To cope with the national democratic challenges they faced, both the Conservatives (in the late 1960’s) and the Labour Party (in the later 1970’s) made half-hearted liberal unionist devolutionary moves11. However, once the British ruling class had reasserted its control over events between 1977-79, it returned to the old failed conservative unionist strategy of Direct Rule, defence of the constitutional status quo, backed by threats and coercion.

Meanwhile, under Thatcher’s post-1979 Conservative government, anti-trade union laws soon tamed most union leaderships. The TUC and the Labour Party leaders left the National Union of Miners (NUM) isolated, when it defied these new laws. Between 1984-5, the NUM faced a wide range of the coercive powers available to the UK state, some developed in ‘the Six Counties’. The Labour Party and TUC leadership’s adoption of ‘New Realism’ was but the beginnings of the road back to the Lib-Lab ‘Old Unionism’ of the nineteenth century, and its complete and unquestioning acceptance of capitalist rule. Neo-liberal New Labour became the end product.

Thatcher’s British Unionist, “Out, out, out” 12 intransigence towards any democratic change in Ireland first began under Labour, in the late 70’s.

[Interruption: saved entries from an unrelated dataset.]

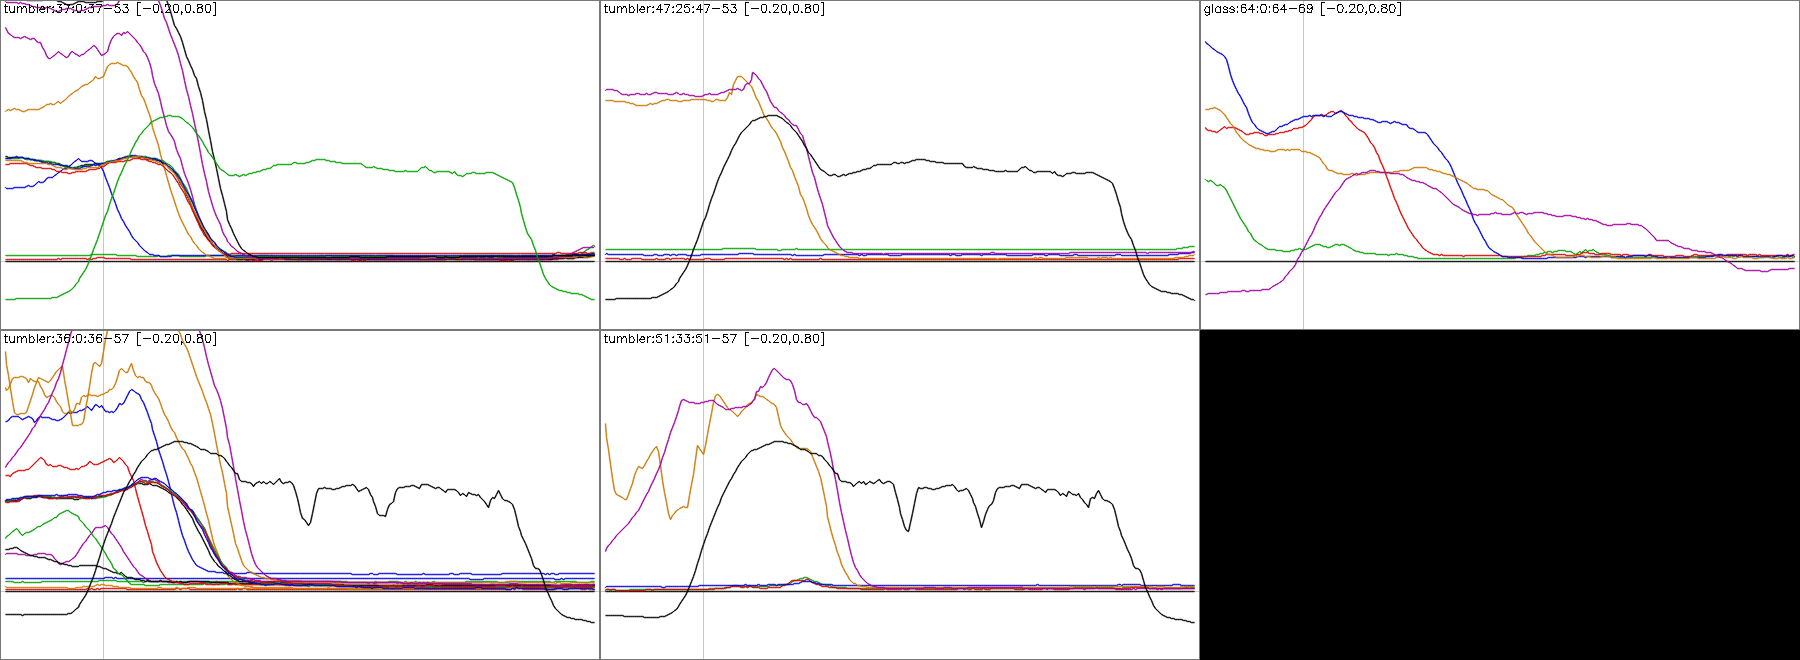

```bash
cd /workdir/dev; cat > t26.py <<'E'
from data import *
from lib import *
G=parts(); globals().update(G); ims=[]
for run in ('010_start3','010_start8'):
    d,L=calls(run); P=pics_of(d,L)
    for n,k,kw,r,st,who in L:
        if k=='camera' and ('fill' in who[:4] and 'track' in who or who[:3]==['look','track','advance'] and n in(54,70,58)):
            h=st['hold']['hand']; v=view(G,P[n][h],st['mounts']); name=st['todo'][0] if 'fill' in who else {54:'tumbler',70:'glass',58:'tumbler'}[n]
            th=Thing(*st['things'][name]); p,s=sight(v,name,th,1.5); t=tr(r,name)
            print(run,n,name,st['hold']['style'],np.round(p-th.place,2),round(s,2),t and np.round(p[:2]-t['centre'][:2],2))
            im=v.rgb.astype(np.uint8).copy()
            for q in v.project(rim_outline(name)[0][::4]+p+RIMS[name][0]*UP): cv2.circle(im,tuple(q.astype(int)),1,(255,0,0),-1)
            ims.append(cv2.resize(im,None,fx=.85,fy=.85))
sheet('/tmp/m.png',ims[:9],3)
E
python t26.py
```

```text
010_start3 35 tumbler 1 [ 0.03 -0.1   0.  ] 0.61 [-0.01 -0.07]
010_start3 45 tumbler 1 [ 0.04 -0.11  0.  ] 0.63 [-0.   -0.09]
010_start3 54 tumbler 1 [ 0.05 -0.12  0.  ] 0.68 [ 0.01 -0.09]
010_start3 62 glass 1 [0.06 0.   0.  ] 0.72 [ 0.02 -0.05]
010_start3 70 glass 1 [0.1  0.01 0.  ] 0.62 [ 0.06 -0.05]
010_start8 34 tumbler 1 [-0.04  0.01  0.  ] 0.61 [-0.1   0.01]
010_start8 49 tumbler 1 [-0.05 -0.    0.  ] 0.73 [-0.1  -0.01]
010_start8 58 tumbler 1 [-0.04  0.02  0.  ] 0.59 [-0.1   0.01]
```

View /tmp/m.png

The attempt by then Labour Northern Irish Secretary, Roy Mason, to criminalise any effective opposition had its parallels in the introduction of coercion to Ireland in 1881 by the Gladstone Liberal government’s Irish Secretary, William ‘Buckshot’ Forster’. This occurred long before Lord Salisbury’s Conservative Irish Secretary, ‘Bloody Balfour’, was given free rein in 1887.

The failure of the UK state to meet the constitutional and economic reform demands, initially raised by the Civil Rights Movement in the ‘Six Counties’, in the late 1960’s, produced another period of political and constitutional instability, lasting over a quarter of a century. An overt and determined Republican challenge emerged within the UK’s frontiers. Thatcher’s later attempt to deny even limited political self-determination, for either Scotland or Wales, made the ‘National Question’ an even wider and more volatile political issue. Her attempt to use Scotland as a testing ground for the poll tax just highlighted the unionist state’s democratic deficit.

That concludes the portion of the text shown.